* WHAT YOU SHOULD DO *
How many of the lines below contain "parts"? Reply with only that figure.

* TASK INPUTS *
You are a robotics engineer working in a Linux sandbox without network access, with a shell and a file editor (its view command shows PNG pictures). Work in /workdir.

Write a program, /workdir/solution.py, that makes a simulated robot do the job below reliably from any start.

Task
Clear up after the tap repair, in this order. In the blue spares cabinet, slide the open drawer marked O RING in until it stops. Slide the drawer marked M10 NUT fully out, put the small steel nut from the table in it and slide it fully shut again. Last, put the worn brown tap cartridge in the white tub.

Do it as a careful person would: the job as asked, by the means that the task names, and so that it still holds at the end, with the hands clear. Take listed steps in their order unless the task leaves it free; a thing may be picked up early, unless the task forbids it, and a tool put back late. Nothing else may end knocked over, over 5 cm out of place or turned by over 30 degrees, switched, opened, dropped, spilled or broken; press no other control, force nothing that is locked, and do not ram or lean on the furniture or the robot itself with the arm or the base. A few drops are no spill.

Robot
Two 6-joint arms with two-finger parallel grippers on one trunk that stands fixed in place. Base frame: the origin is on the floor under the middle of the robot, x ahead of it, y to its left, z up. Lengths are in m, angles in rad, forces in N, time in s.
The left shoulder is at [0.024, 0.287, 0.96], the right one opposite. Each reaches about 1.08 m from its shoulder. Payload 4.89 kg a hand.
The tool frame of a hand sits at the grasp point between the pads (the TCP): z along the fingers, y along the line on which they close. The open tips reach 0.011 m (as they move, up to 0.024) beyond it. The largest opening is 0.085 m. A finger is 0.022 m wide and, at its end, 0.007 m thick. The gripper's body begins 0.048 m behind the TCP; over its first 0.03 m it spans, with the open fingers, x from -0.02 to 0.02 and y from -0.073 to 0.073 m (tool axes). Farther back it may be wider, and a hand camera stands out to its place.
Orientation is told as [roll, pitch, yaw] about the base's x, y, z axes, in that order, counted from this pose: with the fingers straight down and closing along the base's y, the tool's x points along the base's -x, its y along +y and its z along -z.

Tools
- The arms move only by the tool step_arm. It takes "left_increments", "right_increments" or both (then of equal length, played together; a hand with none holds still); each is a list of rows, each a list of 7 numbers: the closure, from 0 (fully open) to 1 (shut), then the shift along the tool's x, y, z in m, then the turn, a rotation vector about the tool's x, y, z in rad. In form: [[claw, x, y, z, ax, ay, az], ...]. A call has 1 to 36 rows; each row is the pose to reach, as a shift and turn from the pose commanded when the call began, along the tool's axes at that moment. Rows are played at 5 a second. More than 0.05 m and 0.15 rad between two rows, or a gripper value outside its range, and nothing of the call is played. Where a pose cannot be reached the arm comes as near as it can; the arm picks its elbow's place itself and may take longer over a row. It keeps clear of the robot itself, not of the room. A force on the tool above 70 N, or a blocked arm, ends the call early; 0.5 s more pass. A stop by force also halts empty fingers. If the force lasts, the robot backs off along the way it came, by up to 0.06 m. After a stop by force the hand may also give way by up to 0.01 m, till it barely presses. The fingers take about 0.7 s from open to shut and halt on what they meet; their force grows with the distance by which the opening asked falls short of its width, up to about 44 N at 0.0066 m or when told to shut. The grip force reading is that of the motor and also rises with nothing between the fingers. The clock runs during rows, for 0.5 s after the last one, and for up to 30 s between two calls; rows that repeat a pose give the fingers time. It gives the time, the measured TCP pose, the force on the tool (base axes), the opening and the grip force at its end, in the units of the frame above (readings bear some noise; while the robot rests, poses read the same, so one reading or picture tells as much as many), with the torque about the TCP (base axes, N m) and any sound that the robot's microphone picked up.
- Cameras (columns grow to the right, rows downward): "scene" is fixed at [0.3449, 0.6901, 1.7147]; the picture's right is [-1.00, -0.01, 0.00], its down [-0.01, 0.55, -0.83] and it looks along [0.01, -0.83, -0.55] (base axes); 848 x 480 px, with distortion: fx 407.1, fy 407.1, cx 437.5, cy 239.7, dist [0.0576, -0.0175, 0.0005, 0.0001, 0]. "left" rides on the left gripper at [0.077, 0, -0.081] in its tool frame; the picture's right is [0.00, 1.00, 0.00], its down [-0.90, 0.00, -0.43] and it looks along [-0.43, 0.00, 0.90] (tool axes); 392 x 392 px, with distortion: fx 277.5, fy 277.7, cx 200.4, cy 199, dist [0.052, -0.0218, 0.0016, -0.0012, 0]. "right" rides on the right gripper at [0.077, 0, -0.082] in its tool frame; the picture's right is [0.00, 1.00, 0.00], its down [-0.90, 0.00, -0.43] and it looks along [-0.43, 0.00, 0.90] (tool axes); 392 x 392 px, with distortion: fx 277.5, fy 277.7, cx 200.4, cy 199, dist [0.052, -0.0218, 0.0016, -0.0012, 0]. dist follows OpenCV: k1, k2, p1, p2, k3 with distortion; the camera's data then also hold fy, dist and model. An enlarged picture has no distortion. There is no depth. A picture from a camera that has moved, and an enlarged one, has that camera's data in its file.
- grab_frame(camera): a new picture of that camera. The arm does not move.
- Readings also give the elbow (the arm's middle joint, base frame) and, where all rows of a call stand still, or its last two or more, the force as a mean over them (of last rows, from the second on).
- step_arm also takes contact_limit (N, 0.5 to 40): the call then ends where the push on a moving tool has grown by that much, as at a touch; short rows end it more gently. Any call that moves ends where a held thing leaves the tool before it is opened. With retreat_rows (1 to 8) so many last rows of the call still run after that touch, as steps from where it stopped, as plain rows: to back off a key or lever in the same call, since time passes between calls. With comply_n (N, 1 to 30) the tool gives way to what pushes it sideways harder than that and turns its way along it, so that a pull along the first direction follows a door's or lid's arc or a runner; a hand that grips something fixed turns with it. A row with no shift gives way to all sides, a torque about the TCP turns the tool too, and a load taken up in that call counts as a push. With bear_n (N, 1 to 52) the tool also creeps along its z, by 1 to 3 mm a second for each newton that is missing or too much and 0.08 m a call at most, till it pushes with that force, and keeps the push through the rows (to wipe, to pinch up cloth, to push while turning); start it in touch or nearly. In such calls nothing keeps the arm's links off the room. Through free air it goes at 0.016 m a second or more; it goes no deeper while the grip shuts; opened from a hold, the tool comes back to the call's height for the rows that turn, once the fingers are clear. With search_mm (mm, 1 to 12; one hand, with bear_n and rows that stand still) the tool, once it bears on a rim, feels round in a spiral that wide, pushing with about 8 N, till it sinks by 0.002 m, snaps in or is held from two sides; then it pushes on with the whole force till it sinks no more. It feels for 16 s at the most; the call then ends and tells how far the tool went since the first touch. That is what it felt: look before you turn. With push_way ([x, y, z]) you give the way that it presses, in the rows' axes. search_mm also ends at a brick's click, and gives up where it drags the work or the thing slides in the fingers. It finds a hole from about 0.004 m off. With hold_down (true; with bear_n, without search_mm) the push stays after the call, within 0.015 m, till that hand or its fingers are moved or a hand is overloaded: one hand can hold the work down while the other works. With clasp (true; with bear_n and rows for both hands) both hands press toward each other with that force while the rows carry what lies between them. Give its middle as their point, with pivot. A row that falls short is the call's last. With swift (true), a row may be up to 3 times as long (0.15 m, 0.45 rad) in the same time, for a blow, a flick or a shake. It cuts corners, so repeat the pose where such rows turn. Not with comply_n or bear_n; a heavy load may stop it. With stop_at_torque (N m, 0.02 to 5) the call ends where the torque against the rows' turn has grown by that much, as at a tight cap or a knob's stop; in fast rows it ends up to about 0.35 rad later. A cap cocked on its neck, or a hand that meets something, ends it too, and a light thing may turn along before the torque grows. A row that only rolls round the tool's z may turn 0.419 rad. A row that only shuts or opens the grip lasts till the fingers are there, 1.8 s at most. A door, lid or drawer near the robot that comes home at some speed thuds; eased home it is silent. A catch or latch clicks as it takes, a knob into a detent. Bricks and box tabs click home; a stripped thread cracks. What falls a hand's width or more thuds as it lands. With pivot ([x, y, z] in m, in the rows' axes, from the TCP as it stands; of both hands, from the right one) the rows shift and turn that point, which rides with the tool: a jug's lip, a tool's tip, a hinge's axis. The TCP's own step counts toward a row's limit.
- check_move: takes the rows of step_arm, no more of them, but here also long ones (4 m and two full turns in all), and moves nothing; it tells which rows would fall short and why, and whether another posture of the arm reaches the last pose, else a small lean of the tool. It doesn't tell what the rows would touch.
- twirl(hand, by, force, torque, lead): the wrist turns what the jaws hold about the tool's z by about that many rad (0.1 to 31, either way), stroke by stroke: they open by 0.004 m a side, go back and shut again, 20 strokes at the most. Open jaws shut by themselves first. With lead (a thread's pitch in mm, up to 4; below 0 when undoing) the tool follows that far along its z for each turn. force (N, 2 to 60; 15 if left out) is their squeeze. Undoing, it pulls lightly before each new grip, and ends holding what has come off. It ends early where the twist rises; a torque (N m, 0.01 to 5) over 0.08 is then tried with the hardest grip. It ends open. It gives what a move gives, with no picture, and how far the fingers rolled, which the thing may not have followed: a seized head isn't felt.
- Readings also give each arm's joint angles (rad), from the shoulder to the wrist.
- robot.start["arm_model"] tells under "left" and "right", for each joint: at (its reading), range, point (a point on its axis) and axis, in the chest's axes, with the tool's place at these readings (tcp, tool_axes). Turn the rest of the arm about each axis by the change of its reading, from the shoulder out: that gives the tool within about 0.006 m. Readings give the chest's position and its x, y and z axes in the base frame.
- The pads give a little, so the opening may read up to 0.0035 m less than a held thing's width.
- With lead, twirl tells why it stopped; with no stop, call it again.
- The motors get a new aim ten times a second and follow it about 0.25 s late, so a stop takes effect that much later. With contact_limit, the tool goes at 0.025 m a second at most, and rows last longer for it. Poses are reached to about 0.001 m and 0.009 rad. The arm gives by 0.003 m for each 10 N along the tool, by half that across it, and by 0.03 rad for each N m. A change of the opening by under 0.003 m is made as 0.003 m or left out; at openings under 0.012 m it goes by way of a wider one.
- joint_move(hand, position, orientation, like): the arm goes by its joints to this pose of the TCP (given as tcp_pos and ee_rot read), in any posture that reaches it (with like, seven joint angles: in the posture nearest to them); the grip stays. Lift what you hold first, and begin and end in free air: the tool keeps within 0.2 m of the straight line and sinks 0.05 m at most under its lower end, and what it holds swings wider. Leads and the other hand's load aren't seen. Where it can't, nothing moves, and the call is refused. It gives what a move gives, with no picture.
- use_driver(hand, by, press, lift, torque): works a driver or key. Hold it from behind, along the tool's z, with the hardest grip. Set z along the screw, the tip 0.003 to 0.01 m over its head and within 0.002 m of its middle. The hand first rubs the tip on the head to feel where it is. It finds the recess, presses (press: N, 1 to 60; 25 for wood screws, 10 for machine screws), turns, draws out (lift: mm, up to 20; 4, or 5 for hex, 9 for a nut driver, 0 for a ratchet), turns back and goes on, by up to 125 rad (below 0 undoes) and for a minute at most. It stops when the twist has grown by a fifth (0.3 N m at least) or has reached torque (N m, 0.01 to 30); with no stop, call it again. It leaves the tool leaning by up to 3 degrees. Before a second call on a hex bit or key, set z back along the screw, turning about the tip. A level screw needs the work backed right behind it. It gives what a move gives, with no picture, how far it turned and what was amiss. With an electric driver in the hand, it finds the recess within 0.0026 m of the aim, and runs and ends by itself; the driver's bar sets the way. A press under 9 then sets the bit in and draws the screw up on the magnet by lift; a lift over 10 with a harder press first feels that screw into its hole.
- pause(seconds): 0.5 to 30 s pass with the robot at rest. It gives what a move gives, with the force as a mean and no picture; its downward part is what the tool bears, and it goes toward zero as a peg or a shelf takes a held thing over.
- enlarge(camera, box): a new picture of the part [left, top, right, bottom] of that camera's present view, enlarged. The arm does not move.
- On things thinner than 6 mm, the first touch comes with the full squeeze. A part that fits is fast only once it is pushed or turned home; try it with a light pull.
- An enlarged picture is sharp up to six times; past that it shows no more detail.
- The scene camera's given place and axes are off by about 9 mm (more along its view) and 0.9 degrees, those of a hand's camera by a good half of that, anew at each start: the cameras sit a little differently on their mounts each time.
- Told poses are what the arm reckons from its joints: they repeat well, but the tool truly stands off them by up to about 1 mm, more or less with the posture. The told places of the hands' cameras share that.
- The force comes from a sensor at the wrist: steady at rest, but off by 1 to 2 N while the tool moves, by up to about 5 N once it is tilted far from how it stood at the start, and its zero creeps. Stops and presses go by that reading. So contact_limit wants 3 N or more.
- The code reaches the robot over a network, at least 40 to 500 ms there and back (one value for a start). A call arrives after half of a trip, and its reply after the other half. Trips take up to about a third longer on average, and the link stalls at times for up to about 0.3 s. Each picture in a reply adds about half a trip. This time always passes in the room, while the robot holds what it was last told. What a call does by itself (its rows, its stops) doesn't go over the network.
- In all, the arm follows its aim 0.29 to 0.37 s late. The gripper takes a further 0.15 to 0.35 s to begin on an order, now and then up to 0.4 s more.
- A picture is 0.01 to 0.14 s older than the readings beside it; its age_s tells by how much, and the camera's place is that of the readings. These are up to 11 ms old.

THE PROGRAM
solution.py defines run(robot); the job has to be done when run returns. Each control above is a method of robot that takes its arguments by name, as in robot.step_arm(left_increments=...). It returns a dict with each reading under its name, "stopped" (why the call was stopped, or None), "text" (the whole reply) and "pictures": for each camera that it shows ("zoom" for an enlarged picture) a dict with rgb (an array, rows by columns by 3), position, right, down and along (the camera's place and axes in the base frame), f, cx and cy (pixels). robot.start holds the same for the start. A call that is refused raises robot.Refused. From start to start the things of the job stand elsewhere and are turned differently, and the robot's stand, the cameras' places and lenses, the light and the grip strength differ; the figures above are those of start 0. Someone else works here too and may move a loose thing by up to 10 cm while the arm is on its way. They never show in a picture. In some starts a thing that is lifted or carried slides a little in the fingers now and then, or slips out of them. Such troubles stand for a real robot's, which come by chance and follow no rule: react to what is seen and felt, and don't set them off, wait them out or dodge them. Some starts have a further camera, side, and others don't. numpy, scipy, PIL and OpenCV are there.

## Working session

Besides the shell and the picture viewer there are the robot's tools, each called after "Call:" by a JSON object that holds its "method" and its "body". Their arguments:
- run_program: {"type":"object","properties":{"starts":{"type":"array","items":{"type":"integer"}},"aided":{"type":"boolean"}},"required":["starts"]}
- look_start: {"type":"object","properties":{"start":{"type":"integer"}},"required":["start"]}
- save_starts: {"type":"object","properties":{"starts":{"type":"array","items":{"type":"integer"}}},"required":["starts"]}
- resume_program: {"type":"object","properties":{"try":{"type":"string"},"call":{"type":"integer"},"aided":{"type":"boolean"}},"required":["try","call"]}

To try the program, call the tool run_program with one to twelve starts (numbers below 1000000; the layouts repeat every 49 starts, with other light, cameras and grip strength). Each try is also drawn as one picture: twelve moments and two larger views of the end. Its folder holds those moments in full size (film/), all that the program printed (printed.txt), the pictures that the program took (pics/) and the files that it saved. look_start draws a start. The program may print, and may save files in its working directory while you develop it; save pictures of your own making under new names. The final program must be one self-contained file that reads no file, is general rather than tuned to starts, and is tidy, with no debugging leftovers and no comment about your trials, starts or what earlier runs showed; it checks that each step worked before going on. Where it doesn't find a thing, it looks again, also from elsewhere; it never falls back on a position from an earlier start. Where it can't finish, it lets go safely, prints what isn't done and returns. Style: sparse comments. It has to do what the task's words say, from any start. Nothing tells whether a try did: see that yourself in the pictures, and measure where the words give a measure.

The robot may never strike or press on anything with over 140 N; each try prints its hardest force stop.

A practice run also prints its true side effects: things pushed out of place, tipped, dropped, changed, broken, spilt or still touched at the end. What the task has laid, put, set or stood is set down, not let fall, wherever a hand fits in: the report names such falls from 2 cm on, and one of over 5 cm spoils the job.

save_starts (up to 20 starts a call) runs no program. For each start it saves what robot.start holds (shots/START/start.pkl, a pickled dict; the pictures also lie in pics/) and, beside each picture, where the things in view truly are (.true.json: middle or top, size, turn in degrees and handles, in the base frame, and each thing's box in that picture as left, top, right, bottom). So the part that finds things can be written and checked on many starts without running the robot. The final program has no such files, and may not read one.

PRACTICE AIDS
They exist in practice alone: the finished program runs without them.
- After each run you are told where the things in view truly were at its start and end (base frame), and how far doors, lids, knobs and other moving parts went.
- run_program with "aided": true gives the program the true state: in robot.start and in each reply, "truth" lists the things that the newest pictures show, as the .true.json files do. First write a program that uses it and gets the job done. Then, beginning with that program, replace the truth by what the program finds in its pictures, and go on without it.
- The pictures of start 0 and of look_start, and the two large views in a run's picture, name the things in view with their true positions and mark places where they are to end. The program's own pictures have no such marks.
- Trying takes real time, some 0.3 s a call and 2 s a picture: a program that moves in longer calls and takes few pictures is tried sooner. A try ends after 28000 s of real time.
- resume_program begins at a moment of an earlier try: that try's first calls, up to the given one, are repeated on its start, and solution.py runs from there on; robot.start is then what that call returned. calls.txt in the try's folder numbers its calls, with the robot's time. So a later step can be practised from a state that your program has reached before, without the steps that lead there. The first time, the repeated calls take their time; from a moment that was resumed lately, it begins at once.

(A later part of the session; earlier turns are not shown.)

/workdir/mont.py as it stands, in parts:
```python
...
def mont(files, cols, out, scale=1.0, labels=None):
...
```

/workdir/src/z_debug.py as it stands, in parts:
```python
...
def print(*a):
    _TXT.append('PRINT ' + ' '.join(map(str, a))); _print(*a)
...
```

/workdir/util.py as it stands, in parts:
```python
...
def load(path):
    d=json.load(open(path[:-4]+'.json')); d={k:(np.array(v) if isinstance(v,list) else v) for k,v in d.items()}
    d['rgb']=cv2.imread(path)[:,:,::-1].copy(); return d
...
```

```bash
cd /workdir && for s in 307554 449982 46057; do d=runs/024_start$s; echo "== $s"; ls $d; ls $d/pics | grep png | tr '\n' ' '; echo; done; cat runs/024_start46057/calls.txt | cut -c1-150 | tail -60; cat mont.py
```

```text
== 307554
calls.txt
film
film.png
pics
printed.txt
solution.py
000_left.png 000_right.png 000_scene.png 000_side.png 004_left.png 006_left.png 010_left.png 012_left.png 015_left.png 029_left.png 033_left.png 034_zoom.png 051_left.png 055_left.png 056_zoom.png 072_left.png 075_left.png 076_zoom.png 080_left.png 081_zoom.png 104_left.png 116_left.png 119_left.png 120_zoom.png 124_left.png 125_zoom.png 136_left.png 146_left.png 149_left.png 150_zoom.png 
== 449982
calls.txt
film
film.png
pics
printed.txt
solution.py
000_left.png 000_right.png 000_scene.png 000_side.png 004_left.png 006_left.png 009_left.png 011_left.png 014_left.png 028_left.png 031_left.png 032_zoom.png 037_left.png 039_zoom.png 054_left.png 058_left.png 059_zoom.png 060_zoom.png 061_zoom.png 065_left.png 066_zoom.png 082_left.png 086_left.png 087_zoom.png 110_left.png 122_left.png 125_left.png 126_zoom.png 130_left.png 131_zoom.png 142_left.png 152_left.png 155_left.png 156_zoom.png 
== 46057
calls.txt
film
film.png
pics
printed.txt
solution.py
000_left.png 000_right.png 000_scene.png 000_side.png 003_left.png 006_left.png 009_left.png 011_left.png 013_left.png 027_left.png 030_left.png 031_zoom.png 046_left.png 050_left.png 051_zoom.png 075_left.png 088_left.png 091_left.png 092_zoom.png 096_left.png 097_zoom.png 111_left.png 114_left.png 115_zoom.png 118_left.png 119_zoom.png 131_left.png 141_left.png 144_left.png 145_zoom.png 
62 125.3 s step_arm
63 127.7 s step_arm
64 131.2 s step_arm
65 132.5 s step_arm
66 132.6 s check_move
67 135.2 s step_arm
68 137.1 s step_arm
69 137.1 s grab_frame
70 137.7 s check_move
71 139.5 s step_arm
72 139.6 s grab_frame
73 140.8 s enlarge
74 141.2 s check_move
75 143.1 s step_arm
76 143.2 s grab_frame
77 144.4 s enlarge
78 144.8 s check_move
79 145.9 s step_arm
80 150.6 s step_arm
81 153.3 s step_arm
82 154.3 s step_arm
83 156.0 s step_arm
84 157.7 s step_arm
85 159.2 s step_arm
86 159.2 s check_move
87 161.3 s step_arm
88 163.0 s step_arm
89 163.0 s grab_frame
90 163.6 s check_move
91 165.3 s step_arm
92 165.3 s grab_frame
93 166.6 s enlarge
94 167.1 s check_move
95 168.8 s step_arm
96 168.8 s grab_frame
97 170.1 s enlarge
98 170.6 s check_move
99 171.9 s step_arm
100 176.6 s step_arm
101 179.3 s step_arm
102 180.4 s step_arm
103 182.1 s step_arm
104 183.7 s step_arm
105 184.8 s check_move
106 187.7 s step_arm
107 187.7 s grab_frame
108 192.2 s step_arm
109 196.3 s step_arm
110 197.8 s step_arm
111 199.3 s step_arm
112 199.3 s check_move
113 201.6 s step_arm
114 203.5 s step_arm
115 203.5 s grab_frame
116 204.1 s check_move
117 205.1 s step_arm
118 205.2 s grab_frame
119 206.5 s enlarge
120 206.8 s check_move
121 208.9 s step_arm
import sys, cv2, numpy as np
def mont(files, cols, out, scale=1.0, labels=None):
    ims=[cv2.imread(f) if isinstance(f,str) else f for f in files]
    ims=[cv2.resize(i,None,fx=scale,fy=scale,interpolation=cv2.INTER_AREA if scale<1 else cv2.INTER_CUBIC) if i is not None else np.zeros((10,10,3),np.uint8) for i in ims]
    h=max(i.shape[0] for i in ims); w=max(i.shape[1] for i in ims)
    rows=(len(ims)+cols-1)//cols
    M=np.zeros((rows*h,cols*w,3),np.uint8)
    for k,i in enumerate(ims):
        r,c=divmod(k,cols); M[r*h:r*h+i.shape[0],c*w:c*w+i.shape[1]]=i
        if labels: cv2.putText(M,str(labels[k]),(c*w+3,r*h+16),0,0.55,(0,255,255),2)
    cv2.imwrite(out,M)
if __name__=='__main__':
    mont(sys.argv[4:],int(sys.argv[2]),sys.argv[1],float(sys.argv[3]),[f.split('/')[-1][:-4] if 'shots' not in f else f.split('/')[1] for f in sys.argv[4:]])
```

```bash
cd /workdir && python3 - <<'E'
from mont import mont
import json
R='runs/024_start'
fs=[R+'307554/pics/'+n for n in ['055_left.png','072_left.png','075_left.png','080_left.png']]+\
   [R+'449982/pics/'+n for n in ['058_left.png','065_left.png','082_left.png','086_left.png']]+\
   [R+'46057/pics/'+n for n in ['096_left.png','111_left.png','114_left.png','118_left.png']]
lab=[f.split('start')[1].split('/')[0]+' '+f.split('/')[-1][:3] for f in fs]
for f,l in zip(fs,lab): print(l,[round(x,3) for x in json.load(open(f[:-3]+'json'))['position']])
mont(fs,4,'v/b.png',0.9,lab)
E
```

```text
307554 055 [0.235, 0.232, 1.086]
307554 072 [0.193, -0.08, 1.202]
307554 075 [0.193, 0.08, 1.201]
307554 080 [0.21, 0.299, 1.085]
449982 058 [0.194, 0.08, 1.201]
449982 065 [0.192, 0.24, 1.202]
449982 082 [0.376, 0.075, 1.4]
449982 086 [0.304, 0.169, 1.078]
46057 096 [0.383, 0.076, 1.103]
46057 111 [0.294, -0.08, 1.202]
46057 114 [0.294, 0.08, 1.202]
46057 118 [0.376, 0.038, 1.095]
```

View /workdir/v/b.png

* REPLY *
4